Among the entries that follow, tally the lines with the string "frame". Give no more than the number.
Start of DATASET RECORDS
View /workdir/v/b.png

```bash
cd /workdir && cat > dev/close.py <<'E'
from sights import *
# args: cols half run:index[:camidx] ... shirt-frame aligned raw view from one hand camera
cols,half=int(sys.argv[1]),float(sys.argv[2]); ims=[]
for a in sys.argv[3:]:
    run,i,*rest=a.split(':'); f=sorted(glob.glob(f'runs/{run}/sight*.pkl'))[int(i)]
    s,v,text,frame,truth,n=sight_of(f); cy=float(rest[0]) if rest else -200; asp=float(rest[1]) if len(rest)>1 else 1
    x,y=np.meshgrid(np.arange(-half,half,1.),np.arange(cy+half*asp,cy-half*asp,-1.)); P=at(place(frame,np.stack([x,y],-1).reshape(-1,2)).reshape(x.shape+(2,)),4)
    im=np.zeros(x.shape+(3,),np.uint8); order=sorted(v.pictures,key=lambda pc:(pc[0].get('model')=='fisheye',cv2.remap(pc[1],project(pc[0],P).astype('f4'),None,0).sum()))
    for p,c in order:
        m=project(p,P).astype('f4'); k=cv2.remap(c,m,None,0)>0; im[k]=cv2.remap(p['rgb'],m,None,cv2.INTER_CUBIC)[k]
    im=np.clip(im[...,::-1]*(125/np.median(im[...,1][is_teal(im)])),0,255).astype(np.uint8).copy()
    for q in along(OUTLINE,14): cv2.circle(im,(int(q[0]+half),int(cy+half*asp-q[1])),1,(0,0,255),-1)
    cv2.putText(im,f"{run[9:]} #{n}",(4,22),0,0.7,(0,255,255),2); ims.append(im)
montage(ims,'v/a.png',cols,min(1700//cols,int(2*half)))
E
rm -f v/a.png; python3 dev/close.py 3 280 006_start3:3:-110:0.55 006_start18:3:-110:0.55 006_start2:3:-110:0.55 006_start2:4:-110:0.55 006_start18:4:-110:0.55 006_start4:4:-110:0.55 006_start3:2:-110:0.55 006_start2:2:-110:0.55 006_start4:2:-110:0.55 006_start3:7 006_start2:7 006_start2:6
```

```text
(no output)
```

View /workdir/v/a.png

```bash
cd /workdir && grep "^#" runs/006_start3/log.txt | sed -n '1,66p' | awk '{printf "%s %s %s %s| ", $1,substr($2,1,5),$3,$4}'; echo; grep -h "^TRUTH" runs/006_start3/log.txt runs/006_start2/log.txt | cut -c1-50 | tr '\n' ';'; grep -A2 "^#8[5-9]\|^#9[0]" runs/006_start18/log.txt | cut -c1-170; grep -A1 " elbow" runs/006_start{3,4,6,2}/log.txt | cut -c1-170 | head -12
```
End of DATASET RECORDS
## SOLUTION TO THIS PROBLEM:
3